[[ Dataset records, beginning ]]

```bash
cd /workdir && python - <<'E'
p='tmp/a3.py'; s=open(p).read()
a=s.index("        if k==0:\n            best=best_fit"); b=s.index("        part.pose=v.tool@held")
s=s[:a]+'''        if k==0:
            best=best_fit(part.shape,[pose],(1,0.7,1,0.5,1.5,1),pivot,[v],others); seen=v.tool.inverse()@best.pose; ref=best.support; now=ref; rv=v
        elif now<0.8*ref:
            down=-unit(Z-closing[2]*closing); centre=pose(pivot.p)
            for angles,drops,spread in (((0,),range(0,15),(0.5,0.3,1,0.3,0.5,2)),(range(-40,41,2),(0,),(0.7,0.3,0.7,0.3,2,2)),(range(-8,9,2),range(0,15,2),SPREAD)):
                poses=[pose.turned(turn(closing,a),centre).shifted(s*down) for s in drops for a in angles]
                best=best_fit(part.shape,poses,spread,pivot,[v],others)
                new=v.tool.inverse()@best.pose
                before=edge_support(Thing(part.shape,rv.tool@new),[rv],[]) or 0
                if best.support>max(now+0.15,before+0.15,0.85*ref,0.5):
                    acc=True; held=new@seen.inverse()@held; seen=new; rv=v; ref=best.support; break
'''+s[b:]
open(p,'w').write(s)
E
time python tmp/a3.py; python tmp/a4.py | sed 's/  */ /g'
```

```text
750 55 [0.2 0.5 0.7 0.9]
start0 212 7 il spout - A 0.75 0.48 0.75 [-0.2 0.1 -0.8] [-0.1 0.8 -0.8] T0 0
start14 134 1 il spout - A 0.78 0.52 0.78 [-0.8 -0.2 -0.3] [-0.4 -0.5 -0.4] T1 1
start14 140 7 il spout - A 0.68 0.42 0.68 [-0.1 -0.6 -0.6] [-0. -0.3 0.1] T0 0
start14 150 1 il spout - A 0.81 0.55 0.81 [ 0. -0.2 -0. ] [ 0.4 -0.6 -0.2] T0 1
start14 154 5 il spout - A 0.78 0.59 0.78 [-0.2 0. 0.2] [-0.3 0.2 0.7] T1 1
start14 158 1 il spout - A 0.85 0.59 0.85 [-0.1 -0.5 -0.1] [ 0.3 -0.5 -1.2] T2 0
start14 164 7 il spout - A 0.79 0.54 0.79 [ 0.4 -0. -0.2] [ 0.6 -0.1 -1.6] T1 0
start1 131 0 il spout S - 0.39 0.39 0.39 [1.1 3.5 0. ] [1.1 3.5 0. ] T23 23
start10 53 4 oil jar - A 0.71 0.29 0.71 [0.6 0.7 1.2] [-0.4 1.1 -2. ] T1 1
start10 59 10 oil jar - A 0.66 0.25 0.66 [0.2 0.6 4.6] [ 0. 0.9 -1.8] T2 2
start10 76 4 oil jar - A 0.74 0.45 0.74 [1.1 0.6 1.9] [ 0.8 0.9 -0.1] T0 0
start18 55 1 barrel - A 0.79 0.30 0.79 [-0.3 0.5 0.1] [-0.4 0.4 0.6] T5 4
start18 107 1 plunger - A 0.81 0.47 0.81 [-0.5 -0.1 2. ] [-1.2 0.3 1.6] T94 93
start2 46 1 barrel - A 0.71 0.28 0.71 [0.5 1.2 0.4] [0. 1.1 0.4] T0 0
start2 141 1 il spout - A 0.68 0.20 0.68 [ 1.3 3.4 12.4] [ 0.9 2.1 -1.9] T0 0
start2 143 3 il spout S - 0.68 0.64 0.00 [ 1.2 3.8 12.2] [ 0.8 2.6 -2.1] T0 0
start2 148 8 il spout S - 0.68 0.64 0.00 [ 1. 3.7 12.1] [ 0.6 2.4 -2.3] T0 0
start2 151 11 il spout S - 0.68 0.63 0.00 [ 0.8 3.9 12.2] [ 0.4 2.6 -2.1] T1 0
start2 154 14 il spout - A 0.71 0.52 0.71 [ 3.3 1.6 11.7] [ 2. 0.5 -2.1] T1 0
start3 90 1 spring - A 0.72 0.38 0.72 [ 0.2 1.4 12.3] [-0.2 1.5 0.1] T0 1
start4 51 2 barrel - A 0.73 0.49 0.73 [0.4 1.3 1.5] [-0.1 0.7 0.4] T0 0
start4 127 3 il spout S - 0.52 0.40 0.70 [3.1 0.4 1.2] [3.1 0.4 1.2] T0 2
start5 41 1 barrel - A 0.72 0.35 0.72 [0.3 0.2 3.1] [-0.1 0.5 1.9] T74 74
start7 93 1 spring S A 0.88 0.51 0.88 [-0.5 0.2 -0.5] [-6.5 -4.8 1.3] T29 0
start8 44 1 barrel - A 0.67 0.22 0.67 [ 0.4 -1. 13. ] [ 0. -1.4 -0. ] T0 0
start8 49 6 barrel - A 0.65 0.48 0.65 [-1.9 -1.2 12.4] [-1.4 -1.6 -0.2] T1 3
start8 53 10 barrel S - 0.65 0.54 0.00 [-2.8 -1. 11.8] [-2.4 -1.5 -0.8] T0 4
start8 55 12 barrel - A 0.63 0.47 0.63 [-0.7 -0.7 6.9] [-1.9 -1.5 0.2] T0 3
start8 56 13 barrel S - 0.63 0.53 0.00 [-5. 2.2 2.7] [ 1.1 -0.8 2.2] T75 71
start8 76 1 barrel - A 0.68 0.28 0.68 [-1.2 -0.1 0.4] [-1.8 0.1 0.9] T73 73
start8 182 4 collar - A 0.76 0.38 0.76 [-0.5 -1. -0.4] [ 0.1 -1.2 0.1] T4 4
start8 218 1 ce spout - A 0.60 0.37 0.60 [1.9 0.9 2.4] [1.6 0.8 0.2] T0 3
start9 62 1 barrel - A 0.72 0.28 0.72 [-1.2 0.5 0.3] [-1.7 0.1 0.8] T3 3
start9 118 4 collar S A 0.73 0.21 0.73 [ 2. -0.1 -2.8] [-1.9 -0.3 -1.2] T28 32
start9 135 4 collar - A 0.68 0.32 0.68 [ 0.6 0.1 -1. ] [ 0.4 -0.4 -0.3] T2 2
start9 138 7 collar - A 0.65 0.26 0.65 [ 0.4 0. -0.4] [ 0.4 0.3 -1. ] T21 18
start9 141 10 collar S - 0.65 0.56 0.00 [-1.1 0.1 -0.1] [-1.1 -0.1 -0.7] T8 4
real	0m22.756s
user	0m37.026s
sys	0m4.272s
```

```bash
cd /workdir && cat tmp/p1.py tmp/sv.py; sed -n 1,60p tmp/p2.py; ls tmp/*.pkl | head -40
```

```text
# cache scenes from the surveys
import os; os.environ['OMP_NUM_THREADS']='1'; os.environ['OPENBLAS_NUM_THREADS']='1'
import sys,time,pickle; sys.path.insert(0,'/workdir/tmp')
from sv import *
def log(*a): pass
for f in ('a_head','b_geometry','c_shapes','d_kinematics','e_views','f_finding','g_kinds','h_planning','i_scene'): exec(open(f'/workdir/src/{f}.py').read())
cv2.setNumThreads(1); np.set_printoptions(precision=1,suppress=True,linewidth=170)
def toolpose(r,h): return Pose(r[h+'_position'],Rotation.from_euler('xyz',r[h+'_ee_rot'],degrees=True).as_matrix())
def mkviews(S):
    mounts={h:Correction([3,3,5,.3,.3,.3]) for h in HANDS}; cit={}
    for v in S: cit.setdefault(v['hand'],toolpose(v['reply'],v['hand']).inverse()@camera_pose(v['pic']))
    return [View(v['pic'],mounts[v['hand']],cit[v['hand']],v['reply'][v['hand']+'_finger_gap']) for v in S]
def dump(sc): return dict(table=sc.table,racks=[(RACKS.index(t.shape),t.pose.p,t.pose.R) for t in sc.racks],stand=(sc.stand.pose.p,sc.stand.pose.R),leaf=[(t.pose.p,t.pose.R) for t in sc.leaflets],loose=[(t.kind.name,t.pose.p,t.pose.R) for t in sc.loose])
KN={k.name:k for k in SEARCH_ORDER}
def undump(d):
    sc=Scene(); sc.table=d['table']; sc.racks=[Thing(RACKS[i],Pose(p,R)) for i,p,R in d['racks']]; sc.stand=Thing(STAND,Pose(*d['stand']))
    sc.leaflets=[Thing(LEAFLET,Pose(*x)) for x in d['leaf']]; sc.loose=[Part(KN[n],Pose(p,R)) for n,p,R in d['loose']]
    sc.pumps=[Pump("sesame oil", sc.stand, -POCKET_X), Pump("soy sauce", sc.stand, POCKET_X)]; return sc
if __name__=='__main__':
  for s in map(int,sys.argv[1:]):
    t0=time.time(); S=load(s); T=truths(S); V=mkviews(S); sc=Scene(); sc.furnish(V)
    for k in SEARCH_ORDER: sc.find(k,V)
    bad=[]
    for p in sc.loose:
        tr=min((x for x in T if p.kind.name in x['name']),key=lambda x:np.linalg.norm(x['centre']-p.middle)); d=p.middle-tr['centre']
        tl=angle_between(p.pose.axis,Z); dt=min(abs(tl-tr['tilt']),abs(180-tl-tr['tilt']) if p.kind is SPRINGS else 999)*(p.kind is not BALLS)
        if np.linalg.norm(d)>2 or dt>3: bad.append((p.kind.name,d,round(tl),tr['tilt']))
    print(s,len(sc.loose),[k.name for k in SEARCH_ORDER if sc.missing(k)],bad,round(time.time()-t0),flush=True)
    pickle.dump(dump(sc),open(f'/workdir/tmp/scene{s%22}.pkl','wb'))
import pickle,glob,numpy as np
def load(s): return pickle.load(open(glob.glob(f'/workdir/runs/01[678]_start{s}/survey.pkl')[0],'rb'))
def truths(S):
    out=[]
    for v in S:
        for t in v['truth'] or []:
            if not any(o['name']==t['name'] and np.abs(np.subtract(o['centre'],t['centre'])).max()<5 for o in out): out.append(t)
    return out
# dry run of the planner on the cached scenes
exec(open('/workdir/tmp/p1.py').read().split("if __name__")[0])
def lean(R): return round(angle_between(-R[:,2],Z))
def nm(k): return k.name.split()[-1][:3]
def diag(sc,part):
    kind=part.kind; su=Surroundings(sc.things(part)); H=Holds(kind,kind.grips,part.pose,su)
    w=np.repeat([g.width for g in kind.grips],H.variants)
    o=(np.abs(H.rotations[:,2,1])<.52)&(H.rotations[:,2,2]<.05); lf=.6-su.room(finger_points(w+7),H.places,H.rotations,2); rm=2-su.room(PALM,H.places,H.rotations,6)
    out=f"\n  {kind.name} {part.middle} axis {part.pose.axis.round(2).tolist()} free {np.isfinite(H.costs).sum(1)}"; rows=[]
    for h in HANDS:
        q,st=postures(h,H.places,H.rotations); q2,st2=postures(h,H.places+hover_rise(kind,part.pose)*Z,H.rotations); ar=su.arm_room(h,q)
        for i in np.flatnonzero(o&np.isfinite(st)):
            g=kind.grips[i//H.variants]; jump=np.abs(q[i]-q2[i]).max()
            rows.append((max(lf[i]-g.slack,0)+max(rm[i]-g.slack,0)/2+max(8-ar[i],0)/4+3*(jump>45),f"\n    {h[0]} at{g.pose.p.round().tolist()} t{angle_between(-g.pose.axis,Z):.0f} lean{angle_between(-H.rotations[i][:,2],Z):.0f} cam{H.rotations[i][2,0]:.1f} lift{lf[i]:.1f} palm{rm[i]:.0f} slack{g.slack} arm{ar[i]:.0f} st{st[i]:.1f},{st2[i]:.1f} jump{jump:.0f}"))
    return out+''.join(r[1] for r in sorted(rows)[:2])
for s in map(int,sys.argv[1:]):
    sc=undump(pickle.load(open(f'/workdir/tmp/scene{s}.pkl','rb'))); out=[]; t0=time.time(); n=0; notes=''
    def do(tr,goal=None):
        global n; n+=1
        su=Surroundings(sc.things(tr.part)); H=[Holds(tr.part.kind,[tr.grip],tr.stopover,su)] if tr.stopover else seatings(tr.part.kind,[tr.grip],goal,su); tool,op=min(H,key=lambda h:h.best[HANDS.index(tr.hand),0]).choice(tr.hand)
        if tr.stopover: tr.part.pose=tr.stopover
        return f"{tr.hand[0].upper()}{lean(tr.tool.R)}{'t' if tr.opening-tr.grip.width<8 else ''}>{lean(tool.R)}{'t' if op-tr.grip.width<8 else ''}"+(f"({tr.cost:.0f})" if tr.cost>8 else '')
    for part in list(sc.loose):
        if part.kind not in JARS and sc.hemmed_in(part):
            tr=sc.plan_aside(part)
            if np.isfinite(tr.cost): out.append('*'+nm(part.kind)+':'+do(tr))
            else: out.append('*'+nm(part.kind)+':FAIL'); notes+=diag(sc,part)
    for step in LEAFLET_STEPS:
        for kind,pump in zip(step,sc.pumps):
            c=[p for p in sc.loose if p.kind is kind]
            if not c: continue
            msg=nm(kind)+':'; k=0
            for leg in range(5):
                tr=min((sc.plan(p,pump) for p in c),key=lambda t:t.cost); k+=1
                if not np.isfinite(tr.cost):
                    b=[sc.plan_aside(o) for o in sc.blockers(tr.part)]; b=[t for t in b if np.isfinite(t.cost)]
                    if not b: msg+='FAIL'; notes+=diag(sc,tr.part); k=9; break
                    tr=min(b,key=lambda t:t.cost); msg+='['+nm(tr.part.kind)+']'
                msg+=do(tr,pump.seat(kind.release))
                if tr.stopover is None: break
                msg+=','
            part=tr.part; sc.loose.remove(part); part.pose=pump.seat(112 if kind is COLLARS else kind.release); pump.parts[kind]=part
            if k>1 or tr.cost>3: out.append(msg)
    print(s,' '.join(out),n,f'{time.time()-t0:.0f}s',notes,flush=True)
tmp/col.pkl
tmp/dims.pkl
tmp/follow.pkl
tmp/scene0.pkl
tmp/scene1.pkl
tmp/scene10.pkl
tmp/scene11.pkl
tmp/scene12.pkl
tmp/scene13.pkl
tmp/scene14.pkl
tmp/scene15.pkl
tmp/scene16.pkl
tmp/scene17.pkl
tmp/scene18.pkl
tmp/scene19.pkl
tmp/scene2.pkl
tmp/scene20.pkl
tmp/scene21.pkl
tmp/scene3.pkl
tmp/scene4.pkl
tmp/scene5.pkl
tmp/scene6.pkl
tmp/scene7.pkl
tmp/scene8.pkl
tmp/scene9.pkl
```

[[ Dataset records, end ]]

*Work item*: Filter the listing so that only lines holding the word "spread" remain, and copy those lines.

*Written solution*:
            for angles,drops,spread in (((0,),range(0,15),(0.5,0.3,1,0.3,0.5,2)),(range(-40,41,2),(0,),(0.7,0.3,0.7,0.3,2,2)),(range(-8,9,2),range(0,15,2),SPREAD)):
                best=best_fit(part.shape,poses,spread,pivot,[v],others)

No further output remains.